L’adoration de la croix et la Vierge douleuruse


- la Liturgie de la Parole,
- l’Adoration de la Sainte Croix,
- la Communion avec les espèces consacrées le Jeudi Saint.
À chaque moment, la personne de Marie de Nazareth émerge avec une fonction qui n’est pas décorative : elle est structurelle. La Vierge Douleuruse est précisément cette figure structurelle de la liturgie de la Passion.
En ce Vendredi Saint 2026, nous proposons une lecture de l’action liturgique de la Passion à partir de son noyau mariologique : le stabat de la Vierge Douleuruse à la Croix, son association au sacrifice du Fils, et les exercices pieux que l’Église recommande, la Via Matris, la Hora de la Desolée et la contemplation de la Pitié comme formes légitimes et recommandées de participer au mystère que la Vierge Douleuruse a vécu à la Croix. Lire également : le silence du Samedi Saint, le rencontre du Ressuscité avec la Mère et Maria, maîtresse de l’espérance pascale. Cf. Redemptoris Mater § 18.
I. La première lecture : Is 52,13-53,12 et le «serviteur souffrant» que Marie connaissait
L’action liturgique du Vendredi Saint s’ouvre avec le quatrième chant du Serviteur du Seigneur (Is 52,13-53,12) : «Il n’avait ni beauté ni attrait physique pour nous le faire remarquer. Son apparence était loin d’être attrayante. Il était méprisé, rejeté des hommes, homme de souffrance, habitué à la souffrance» (Is 53,2-3). Ce texte, que la tradition chrétienne a toujours lu comme une prophétie de la Passion du Christ, a une dimension marienne qui est rarement soulignée : Marie de Nazareth connaissait ces pages. Elle a grandi avec elles. Elle les a gardées au plus profond de son cœur. C’est la Vierge Douleuruse qui habitait les Écritures avant d’habiter la Croix.
Lorsque la mère du Seigneur se tient près de la croix, « stabat autem iuxta crucem Iesu mater eius » (Jo 19,25), elle ne contemple pas une catastrophe incompréhensible. Elle reconnaît, dans la chair de son Fils, les paroles du prophète : « Comme beaucoup se sont effrayés devant lui, si défiguré qu’il était » (Is 52,14). Le stabat de Marie n’est pas seulement une affection fidèle : c’est une reconnaissance prophétique. C’est la foi de la fille de Sion qui identifie sur la croix le Serviteur annoncé et croit, contre toute preuve visible, que « par ses souffrances, il justifiera beaucoup et prendra sur lui les iniquités d’eux tous » (Is 53,11).
II. La deuxième lecture : Heb 4,14-16. 5,7-9 et Marie comme « victime unie au grand prêtre »

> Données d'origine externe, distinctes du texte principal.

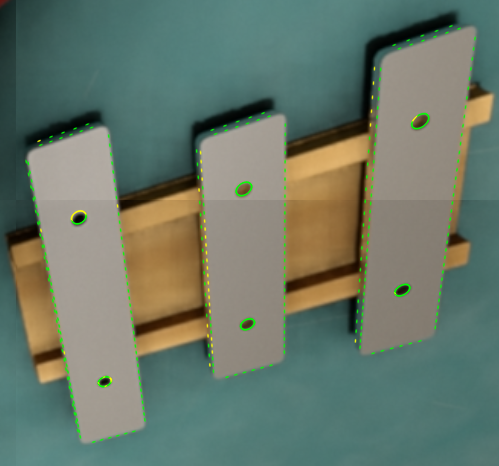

La deuxième lecture est tirée de la Lettre aux Hébreux : « Nous avons un grand prêtre, qui a été tenté en toutes choses selon notre similitude, mais sans péché » (Heb 4,15). La christologie sacerdotale de cette lettre, qui présente Christ comme grand prêtre offrant lui-même en sacrifice, a une résonance mariologique que la tradition patristique n’a pas ignorée. Si Christ est le grand prêtre, Marie est la victime unie au sacrifice : non sur un pied d’égalité, mais en participation subordonnée, vivant dans son âme ce que le Fils offre dans son corps. La Vierge Douleuruse s’unit ainsi au sacrifice du grand prêtre.

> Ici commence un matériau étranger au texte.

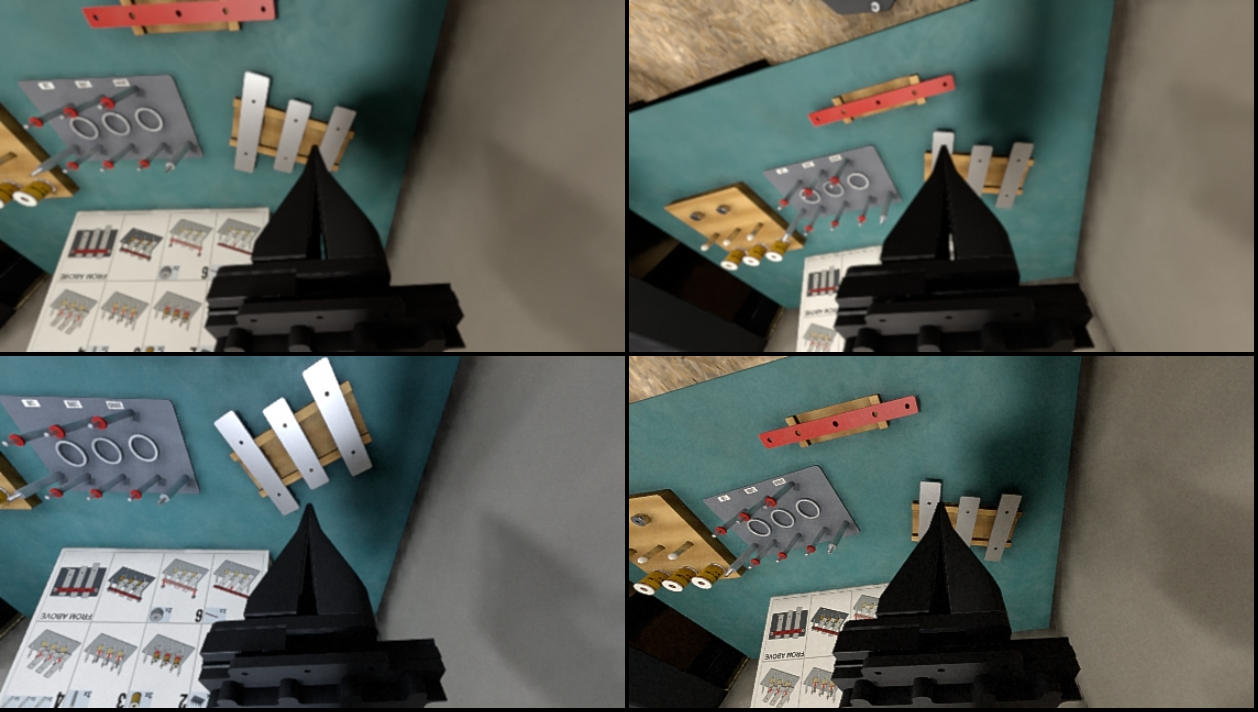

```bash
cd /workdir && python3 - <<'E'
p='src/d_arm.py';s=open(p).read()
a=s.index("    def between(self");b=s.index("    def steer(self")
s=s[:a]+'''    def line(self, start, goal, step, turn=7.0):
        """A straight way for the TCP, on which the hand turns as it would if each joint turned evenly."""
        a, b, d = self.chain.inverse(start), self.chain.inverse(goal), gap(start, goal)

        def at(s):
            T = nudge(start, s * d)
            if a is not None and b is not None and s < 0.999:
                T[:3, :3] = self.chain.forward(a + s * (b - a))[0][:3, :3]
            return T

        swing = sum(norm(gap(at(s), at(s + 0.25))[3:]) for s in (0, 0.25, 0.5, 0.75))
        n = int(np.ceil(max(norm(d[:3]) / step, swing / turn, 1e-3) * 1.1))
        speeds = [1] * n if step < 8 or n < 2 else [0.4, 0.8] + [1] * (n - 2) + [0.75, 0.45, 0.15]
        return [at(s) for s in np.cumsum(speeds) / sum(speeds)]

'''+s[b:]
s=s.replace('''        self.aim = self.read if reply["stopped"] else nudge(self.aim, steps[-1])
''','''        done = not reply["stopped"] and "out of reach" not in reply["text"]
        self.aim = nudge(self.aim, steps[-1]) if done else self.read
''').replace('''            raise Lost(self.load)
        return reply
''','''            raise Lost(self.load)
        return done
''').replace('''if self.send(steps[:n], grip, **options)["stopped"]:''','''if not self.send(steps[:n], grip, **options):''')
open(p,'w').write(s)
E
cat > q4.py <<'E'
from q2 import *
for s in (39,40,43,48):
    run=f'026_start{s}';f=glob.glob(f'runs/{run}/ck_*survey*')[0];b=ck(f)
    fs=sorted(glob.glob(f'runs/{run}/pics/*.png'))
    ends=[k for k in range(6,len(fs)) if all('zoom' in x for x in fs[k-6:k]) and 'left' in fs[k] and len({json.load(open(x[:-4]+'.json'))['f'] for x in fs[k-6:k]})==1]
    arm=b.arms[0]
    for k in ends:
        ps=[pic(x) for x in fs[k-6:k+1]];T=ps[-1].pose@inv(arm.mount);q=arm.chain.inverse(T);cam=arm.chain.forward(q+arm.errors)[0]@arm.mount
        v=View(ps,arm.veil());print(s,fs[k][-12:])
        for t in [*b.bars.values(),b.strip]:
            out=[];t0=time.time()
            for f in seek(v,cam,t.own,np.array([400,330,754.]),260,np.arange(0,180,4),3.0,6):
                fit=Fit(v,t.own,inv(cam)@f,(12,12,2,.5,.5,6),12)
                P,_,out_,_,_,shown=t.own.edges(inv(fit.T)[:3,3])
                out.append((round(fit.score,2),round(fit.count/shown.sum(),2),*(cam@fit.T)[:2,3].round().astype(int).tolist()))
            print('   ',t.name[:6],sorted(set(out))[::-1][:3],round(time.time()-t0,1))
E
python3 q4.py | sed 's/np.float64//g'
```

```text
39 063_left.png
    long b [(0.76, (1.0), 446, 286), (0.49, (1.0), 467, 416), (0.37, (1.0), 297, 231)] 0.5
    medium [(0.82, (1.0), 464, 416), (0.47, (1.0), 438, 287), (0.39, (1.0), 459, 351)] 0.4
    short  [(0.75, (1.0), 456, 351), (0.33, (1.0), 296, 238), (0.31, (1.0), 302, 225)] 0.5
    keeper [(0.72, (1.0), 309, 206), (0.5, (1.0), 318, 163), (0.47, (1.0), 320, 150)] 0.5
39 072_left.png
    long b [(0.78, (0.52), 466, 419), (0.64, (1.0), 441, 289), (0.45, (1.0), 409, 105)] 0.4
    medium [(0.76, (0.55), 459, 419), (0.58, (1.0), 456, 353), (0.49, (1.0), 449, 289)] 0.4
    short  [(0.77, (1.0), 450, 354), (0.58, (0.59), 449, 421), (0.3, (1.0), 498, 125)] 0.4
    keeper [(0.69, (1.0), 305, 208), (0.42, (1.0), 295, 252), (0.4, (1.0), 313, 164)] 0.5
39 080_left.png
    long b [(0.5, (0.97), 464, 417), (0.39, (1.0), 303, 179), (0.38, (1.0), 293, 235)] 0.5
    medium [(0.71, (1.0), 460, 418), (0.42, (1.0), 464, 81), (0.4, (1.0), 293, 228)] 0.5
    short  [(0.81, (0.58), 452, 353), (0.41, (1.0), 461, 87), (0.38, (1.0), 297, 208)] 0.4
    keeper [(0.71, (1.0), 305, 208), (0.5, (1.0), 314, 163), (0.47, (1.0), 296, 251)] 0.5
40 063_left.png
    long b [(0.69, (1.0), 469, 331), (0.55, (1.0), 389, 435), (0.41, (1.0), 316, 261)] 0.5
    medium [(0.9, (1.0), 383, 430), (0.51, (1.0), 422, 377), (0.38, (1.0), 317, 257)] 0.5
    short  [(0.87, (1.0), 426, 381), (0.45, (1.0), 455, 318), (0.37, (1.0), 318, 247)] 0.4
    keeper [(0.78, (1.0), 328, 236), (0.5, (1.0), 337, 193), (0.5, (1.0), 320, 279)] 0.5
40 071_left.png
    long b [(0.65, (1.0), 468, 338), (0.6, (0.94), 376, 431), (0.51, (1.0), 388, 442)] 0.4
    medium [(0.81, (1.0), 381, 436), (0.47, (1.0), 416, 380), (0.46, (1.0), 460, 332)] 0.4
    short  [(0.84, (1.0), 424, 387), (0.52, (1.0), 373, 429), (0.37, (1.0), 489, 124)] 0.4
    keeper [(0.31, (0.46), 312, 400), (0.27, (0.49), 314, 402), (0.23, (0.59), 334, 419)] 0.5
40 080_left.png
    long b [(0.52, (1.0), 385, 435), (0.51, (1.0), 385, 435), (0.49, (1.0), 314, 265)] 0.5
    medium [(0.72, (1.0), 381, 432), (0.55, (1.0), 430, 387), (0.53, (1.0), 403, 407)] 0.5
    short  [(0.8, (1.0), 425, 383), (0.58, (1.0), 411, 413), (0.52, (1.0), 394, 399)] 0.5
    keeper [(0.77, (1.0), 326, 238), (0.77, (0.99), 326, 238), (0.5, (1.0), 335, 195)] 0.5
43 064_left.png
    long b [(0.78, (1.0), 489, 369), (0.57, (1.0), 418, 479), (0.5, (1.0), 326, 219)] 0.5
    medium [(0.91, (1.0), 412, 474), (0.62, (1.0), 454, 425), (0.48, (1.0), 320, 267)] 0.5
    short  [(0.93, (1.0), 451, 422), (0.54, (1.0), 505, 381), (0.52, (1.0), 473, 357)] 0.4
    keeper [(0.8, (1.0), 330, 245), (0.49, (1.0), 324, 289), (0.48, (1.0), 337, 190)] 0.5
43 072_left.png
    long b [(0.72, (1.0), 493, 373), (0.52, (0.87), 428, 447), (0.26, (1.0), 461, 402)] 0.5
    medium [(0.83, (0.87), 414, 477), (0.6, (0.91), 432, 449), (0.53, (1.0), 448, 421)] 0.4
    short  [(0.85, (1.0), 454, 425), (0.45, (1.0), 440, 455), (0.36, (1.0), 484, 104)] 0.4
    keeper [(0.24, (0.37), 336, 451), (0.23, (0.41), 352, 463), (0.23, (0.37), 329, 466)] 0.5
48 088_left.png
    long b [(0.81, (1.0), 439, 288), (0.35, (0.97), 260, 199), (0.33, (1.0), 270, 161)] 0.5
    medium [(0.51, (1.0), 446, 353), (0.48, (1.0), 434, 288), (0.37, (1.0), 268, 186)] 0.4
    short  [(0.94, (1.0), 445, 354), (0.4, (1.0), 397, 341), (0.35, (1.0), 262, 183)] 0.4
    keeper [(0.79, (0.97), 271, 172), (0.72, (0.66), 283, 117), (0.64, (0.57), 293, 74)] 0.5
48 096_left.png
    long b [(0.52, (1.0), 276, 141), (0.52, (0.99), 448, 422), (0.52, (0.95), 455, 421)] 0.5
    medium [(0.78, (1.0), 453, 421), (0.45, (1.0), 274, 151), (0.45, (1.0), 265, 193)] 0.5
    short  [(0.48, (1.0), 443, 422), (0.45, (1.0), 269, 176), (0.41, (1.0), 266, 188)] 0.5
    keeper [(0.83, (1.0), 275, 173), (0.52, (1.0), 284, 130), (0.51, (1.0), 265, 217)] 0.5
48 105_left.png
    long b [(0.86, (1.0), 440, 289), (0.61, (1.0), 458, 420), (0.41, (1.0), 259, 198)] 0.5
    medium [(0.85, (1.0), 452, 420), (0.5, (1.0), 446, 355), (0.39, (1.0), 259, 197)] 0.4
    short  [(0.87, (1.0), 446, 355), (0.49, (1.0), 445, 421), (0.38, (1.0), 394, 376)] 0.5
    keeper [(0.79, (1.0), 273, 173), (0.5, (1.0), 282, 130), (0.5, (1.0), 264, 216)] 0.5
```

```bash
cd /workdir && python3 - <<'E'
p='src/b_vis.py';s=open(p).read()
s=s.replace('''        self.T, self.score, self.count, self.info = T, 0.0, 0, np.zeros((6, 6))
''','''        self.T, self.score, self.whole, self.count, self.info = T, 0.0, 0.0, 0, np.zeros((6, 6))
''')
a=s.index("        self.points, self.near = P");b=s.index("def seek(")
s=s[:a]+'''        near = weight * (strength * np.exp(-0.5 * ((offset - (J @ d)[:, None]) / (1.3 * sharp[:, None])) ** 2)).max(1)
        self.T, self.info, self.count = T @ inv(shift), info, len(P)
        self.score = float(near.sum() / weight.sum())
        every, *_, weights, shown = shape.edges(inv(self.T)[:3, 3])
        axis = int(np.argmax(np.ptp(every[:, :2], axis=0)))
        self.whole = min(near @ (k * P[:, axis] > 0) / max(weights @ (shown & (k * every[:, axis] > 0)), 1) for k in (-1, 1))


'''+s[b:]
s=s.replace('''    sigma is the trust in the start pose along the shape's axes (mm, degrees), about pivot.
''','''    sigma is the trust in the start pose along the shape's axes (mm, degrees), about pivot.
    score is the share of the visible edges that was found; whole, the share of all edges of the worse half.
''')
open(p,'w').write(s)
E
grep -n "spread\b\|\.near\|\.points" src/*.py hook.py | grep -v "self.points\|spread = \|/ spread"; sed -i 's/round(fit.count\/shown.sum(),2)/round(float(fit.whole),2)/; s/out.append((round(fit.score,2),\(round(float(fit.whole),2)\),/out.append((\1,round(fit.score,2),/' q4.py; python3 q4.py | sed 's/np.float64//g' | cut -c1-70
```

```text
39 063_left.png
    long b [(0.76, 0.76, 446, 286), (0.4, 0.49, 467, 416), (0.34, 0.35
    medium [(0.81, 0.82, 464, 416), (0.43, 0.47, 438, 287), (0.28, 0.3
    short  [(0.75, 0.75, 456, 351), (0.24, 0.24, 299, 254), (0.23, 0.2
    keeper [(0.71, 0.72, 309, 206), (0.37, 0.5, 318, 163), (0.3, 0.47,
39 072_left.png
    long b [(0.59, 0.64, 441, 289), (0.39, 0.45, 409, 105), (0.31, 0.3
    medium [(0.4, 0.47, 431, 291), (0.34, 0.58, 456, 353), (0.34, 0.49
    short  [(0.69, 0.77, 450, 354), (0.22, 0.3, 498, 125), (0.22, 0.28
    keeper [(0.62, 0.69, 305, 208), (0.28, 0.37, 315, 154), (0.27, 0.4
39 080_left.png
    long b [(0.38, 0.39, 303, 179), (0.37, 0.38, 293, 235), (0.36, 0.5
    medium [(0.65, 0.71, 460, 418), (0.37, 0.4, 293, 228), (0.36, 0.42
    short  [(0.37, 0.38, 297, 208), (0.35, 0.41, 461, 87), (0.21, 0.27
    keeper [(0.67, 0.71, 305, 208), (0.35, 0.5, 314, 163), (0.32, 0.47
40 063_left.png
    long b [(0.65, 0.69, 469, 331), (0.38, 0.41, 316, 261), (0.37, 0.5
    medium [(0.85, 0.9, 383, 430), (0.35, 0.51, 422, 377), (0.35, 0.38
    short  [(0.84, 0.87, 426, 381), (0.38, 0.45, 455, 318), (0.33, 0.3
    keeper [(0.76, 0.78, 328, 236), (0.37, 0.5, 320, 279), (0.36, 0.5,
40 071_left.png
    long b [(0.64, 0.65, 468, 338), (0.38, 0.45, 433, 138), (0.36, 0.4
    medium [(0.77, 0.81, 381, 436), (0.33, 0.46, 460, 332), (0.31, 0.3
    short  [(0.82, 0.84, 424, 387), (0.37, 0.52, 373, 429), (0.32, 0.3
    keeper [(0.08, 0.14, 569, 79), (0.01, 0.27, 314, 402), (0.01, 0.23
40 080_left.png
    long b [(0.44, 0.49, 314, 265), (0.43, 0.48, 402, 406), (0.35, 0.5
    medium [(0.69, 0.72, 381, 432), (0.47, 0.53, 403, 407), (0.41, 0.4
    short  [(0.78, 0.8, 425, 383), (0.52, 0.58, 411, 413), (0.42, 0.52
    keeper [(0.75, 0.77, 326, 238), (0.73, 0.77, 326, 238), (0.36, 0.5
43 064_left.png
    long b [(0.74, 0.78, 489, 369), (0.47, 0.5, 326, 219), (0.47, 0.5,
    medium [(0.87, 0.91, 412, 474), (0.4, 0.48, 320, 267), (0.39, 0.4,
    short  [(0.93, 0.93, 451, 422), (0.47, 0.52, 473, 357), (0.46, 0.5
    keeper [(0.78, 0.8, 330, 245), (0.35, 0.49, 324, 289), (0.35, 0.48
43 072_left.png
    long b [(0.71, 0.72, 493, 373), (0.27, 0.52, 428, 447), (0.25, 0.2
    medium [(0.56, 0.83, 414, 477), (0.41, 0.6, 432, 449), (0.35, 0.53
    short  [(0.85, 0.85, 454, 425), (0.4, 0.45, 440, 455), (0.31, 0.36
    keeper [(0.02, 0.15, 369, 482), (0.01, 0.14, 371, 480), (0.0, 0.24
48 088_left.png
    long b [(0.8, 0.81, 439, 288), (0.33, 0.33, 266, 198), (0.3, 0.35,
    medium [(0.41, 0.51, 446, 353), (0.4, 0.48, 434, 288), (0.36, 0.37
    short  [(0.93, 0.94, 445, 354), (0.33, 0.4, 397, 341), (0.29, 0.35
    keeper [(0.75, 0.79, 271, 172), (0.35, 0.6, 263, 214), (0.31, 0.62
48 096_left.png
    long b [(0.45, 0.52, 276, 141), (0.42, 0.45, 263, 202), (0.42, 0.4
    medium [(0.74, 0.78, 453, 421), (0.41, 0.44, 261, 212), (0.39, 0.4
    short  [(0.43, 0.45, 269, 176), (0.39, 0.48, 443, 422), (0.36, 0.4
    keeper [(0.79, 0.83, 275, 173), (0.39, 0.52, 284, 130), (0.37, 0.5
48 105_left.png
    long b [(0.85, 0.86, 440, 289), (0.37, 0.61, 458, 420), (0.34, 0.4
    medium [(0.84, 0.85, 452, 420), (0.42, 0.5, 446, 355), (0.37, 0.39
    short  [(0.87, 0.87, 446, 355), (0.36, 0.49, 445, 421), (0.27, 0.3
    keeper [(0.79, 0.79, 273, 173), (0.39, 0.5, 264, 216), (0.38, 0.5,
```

Le texte d’Hébreux précise : « Pendant les jours de sa vie mortelle, Jésus offrait des prières et des supplications, avec des cris de détresse et des larmes, à Dieu, qui pouvait le sauver de la mort » (Heb 5,7). Les larmes de Jésus sont aussi celles de Marie. La tradition du Planctus Mariae, le lamentation liturgique-dramatique de la Mère près de la croix, cultivée dans l’Église depuis le Moyen Âge, n’est pas une invention sentimentale : c’est l’expression liturgique et ecclésiale de cette participation de Marie au sacrifice du Fils. L’Église, en recommandant cet exercice pieux, reconnaît que les larmes de Marie ont une valeur théologique. Car c’est bien de la cristallisation des larmes de Marie que naquit l’Église ! La Vierge Douleuruse est la Mère de l’Église née de la Croix.
III. L’Évangile : Jo 18-19 et le Stabat mater comme acte liturgique
L’Évangile de la Passion selon Jean (Jo 18-19) est le centre de l’action liturgique. Jean est le seul évangéliste à placer Marie explicitement sous la Croix : « Près de la croix de Jésus se tenaient sa mère, la sœur de sa mère, Marie, femme de Clopas, et Marie de Magdala » (Jo 19,25). Le verbe que Jean utilise, *histémi* [ἵστημι], « être debout », est le même qui décrit les serviteurs de Dieu dans leur attitude cultuelle devant Dieu dans les LXX. Le *stabat* de Marie est, dans la grammaire théologique de Jean, une posture liturgique : elle « est debout » devant l’autel de la Croix en tant que coopératrice unique du seul Grand Prêtre, associée à son offrande dans la douleur. Jean dépeint ici la *Vergne Dolorosa* dans la plénitude de sa dignité mariale.Ce *stabat* est également le fondement du testament pascal : « Jésus, voyant sa mère et le disciple qu’il aimait près d’elle, dit à sa mère : « Femme, voici ton fils. » Puis, s’adressant au disciple, il dit : « Voici ta mère » » (Jo 19,26-27). La maternité spirituelle de Marie naît précisément de ce moment liturgique-sacrificiel. Ce n’est pas un épisode domestique : c’est un acte constitutif de l’Église, prononcé par le Grand Prêtre au moment de son offrande. En déclarant Jean « fils » de Marie, Jésus fait ce que la liturgie fait : il institue, réalise, sanctifie.IV. L’adoration de la Croix : la Vierge dolorosa et la « via matris »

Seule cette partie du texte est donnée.